Contracting for Personal Data

Is contracting for the collection, use, and transfer of data like contracting for the sale of a horse or a car or licensing a piece of software? Many are concerned that conventional principles of contract law are inadequate when some consumers may not know or misperceive the full consequences of their transactions. Such concerns have led to proposals for reform that deviate significantly from general rules of contract law. However, the merits of these proposals rest in part on testable empirical claims. We explore some of these claims using a hand-collected data set of privacy policies that dictate the terms of the collection, use, transfer, and security of personal data. We explore the extent to which those terms differ across markets before and after the adoption of the General Data Protection Regulation (GDPR). We find that compliance with the GDPR varies across markets in intuitive ways, indicating that firms take advantage of the flexibility offered by a contractual approach even when they must also comply with mandatory rules. We also compare terms offered to more and less sophisticated subjects to see whether firms may exploit information barriers by offering less favorable terms to more vulnerable subjects.

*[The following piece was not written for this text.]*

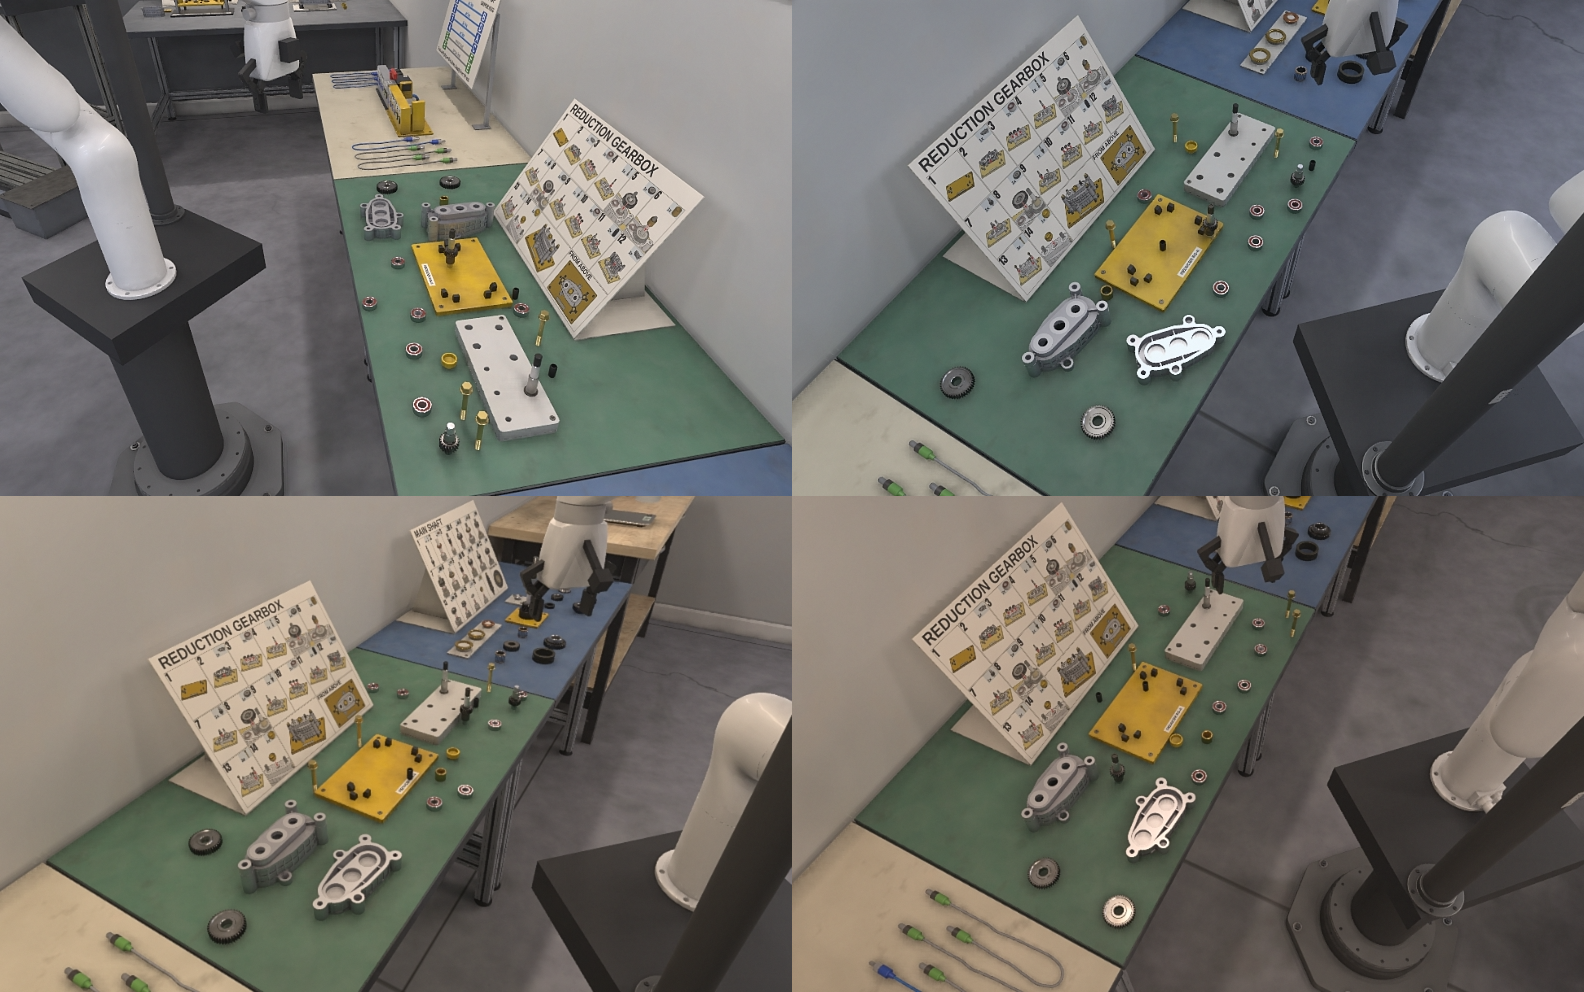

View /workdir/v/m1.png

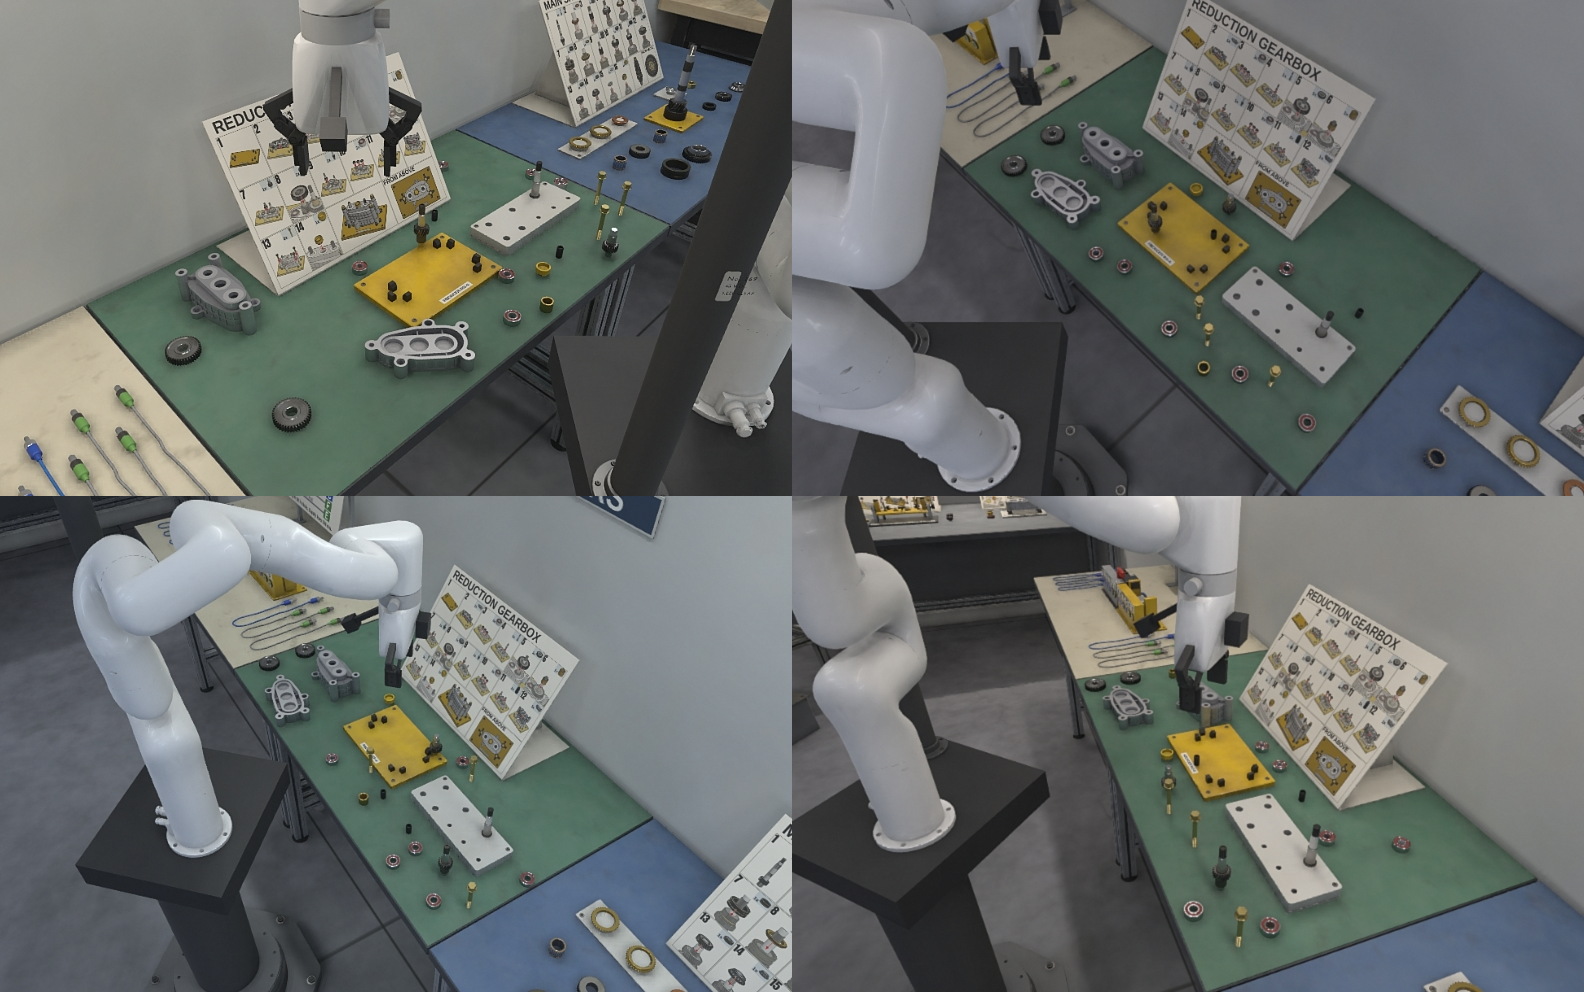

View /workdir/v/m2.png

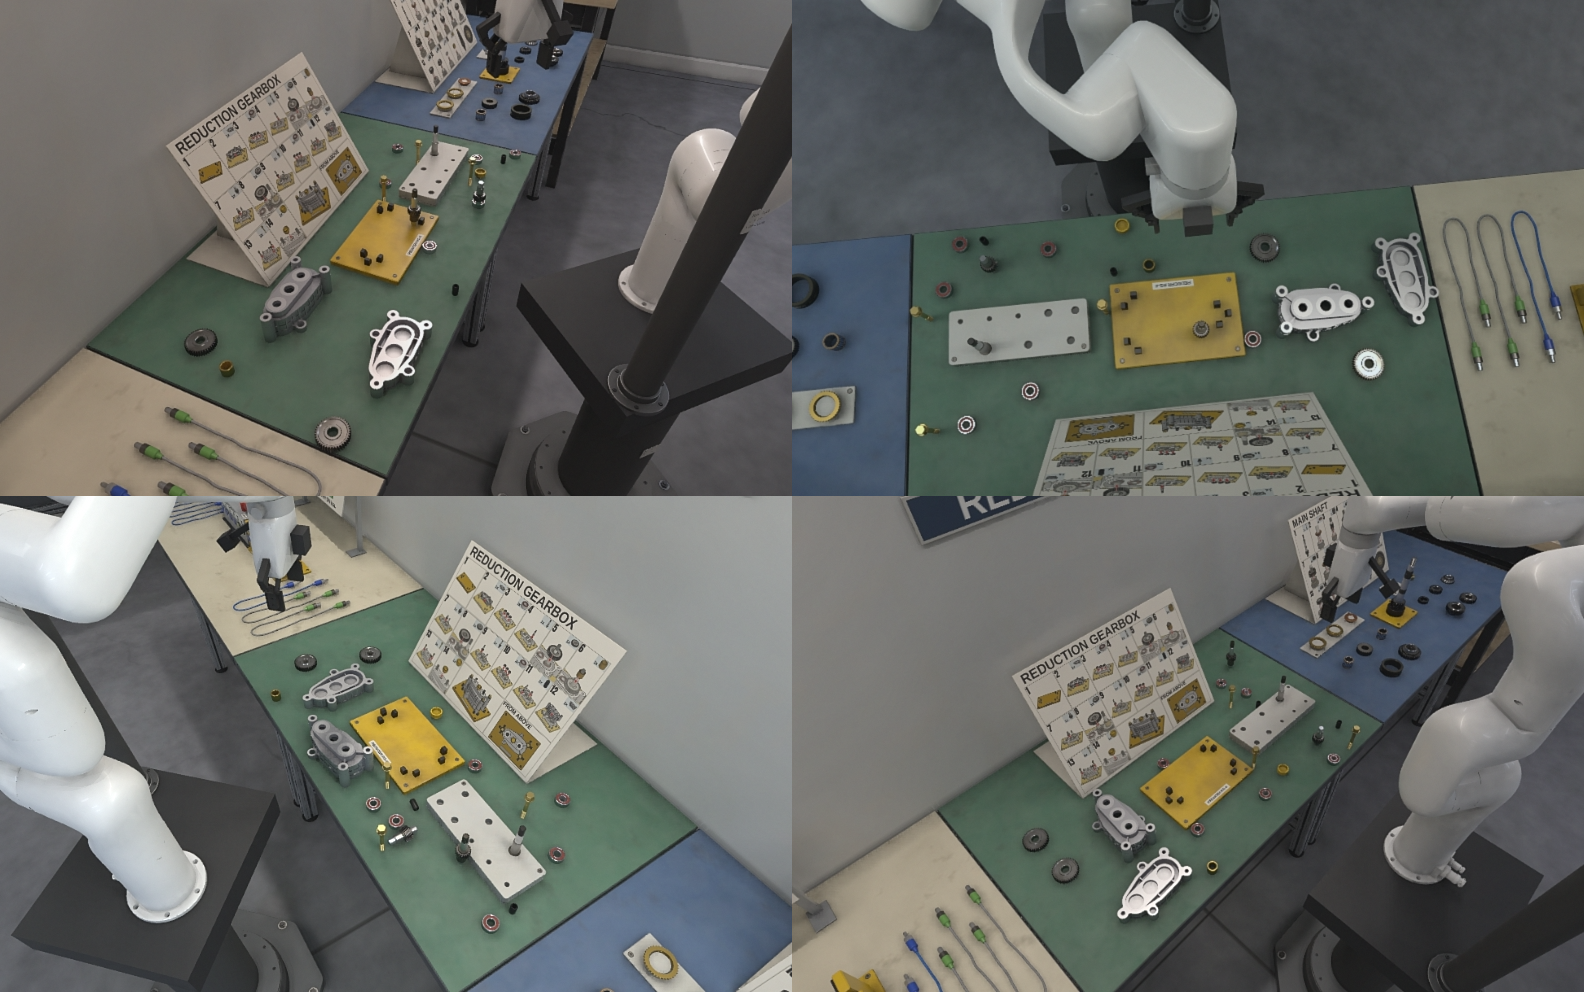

This paper was prepared for and presented at the NYU Law Review Symposium 2018 on “Data Law in a Global Digital Economy”. It was published by the NYU Law Review in Volume 94, Number 4 (October 2019), pp. 662-705.

Machines as the New Oompa-Loompas: Trade Secrecy, the Cloud, Machine Learning, and Automation

In previous work, I wrote about how trade secrecy drives the plot of Roald Dahl’s novel Charlie and the Chocolate Factory, explaining how the Oompa-Loompas are the ideal solution to Willy Wonka’s competitive problems. Since publishing that piece I have been struck by the proliferating Oompa-Loompas in contemporary life: computing machines filled with software and fed on data. These computers, software, and data might not look like Oompa-Loompas, but they function as Wonka’s tribe does: holding their secrets tightly and internally for the businesses for which these machines are deployed.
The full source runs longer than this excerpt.